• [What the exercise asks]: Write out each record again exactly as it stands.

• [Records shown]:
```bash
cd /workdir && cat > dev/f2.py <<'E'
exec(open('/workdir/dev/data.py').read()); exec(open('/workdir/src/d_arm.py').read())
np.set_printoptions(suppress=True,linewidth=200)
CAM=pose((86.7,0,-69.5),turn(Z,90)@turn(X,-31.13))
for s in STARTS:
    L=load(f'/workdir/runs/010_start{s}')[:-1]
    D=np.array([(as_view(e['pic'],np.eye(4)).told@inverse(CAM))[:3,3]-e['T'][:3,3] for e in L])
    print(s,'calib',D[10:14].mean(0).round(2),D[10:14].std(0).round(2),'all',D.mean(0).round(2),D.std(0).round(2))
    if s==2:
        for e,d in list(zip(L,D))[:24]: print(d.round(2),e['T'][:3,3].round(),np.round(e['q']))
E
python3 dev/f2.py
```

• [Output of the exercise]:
```bash
cd /workdir && cat > dev/f2.py <<'E'
exec(open('/workdir/dev/data.py').read()); exec(open('/workdir/src/d_arm.py').read())
np.set_printoptions(suppress=True,linewidth=200)
CAM=pose((86.7,0,-69.5),turn(Z,90)@turn(X,-31.13))
for s in STARTS:
    L=load(f'/workdir/runs/010_start{s}')[:-1]
    D=np.array([(as_view(e['pic'],np.eye(4)).told@inverse(CAM))[:3,3]-e['T'][:3,3] for e in L])
    print(s,'calib',D[10:14].mean(0).round(2),D[10:14].std(0).round(2),'all',D.mean(0).round(2),D.std(0).round(2))
    if s==2:
        for e,d in list(zip(L,D))[:24]: print(d.round(2),e['T'][:3,3].round(),np.round(e['q']))
E
python3 dev/f2.py
```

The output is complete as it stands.